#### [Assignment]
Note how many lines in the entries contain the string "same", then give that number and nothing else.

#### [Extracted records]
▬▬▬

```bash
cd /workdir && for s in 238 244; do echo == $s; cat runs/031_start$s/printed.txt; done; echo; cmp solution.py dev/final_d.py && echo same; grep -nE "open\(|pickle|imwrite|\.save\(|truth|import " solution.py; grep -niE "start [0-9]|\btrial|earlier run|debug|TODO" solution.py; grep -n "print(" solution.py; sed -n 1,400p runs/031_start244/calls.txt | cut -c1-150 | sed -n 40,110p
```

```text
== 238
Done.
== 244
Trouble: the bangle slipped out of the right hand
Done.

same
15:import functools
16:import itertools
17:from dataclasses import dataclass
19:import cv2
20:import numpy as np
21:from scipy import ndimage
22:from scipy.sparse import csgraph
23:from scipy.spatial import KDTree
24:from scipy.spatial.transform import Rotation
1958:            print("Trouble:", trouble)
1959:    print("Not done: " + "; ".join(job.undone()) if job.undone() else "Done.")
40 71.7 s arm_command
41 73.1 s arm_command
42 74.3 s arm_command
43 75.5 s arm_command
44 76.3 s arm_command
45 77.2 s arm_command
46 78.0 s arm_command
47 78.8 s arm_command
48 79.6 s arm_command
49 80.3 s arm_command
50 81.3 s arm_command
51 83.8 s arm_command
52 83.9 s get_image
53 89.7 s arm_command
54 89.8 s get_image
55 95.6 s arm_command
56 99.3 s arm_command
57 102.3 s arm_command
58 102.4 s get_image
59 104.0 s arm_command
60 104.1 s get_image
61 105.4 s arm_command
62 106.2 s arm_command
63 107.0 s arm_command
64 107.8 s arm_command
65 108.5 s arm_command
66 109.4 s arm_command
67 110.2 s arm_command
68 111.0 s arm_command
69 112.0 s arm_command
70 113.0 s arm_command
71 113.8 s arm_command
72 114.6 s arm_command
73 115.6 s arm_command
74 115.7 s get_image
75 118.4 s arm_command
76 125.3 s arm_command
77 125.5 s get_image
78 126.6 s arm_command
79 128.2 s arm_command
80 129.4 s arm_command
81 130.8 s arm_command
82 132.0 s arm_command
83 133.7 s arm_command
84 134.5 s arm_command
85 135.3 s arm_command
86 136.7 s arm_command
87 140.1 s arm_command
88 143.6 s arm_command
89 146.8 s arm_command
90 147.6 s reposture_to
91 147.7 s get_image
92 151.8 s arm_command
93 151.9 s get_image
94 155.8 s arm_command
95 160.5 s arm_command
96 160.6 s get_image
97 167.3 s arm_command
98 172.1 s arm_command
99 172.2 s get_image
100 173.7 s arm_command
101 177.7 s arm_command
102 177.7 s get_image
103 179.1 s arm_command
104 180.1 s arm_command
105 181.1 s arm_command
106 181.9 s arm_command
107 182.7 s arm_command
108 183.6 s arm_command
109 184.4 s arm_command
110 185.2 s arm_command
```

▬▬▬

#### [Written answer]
2